If the bulls can hold the price above $ 2.85, the chance of a new uptrend increases. The rise in the 20-day EMA ($ 2.48) and the RSI above the 66 level suggest that the path of least resistance is on the upside.

The first target on the top is $ 3.90 and the next is $ 4.4936. This bullish view will be reversed if the XTZ / USD pair breaks below and below the 20-day EMA.

4-hour chart of the XTZ / USDT pair. Source: TradingView

The 4-hour chart shows that the bulls pushed the price above $ 2.85 but failed to harness the force, which resulted in a correction. However, the bulls aggressively bought the jump into the 20-day EMA and are now trying to push the price above $ 3.1838. If they are successful, the upward trend could continue.

Conversely, if price falls from current levels or above resistance and falls below the 20-day EMA, it could correct to the 50-day SMA. A break below this support could indicate that the recent break above $ 2.85 was a bullish trap.

ATOM / USD

Cosmos (ATOM) broke strong resistance at $ 8,877 on Jan 16, setting a new all-time high of $ 9.60. Any time the price hits a new all-time high, it is a sign that the bulls are in command.

Daily chart of the ATOM / USDT pair. Source: TradingView

However, the bears have yet to give up as they have brought the price below $ 8,877 and are trying to catch the more aggressive bulls. Bullish momentum could weaken if the bears cut the price below the 61.8% fib retracement level at $ 7,093.

Conversely, if the bulls can defend the zone between the 38.2% retracement level at $ 8.05 and the 50% retracement level at $ 7,572, it indicates strong demand at the lower levels.

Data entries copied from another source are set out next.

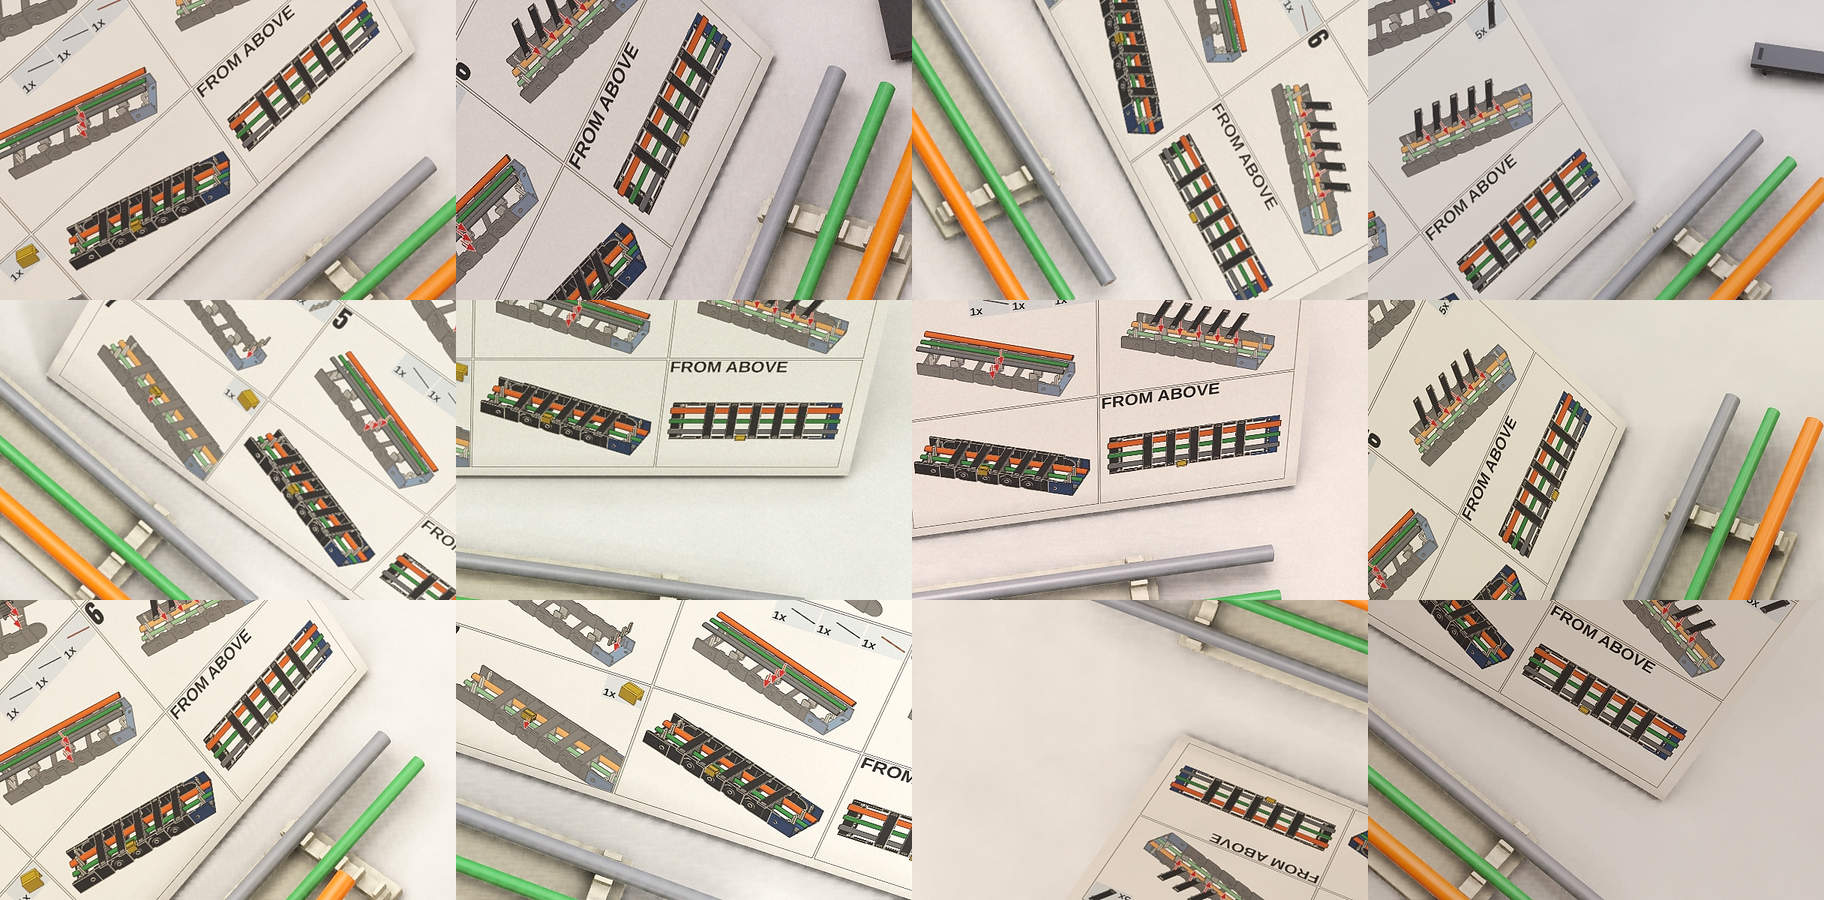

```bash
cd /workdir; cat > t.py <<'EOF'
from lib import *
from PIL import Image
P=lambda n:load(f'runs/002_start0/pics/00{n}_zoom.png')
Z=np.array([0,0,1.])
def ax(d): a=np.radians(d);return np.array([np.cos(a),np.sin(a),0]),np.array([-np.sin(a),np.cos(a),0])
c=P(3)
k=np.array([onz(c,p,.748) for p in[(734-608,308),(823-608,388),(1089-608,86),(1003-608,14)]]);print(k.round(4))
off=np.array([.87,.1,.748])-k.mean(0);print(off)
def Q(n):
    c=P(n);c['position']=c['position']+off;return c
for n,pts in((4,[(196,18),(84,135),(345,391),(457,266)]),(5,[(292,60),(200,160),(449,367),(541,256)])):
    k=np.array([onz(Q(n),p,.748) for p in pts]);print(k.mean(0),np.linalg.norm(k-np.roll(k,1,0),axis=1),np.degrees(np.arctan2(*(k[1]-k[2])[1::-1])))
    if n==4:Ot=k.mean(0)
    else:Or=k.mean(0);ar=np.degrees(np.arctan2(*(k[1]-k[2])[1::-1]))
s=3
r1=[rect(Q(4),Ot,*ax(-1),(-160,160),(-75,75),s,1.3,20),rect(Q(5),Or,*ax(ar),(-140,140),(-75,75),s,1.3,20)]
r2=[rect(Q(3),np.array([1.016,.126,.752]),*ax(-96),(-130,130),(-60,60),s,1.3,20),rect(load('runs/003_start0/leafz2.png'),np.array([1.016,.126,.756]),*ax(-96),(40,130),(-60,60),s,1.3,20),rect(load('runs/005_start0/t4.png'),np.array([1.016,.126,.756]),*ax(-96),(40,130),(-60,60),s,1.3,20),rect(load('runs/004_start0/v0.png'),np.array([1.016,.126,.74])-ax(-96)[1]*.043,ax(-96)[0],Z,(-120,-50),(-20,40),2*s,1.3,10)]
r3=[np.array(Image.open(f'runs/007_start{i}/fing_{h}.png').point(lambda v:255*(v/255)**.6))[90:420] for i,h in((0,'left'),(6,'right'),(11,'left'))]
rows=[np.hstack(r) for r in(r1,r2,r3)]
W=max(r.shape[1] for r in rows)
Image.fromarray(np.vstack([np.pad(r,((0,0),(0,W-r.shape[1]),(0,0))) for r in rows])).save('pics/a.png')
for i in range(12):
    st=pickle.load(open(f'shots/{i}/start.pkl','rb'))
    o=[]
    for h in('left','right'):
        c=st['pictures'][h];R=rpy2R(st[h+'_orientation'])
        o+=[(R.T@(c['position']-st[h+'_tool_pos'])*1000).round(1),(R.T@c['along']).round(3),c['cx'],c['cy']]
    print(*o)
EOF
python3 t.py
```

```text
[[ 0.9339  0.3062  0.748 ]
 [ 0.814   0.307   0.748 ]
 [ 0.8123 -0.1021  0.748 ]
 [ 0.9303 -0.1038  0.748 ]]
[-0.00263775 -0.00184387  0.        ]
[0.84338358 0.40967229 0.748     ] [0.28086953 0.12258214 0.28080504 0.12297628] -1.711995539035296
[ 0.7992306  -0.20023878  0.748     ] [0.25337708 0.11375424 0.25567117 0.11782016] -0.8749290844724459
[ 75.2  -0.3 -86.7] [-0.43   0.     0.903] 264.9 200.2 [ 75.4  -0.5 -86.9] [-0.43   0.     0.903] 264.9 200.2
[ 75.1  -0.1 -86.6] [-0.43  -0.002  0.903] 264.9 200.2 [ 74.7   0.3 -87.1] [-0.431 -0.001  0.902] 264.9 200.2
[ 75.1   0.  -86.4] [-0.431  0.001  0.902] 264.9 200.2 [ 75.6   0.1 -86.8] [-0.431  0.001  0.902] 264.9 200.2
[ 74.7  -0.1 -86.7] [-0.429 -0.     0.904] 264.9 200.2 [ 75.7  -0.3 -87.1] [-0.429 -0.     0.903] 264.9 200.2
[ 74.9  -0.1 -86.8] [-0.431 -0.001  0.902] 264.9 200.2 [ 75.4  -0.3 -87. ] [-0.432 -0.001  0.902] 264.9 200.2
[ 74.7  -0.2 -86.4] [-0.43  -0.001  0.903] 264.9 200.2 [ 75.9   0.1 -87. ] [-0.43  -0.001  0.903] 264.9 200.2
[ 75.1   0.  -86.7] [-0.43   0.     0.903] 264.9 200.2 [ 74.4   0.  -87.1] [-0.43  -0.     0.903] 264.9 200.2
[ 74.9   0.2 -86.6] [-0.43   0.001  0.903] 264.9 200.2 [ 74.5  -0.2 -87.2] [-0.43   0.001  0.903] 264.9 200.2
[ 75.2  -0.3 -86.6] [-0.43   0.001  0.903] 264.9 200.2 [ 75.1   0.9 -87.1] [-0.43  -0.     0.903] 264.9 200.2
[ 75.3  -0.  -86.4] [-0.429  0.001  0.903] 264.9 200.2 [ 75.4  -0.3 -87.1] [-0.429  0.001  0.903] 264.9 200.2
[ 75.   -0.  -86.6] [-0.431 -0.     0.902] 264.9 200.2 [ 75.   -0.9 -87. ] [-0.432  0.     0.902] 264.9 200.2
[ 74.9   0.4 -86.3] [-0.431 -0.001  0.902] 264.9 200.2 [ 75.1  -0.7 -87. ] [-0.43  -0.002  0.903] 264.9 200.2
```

If the price rises out of this support zone, the bulls will attempt to resume the uptrend. A break above $ 9.60 could push the ATOM / USD pair to $ 12.10 and then to $ 13,974.

4-hour chart of the ATOM / USDT pair. Source: TradingView

Both moving averages are rising and the RSI is in positive territory, indicating that the bulls have the upper hand. The pair rebounded from the 20-day EMA and the bulls will now seek to push the price above the overhead resistance of $ 8,877.

If successful, the pair could rise to $ 9.60 and a break above it signals the resumption of the uptrend. Conversely, if the bears pull the price below the 20-day EMA, it suggests that momentum is weakening and a decline to $ 7.50 and then the 50-day SMA is possible.

The views and opinions expressed are those of the author only and do not necessarily reflect the views of Cointelegraph. Every investment and business move is associated with risks. You must do your own research when making a decision.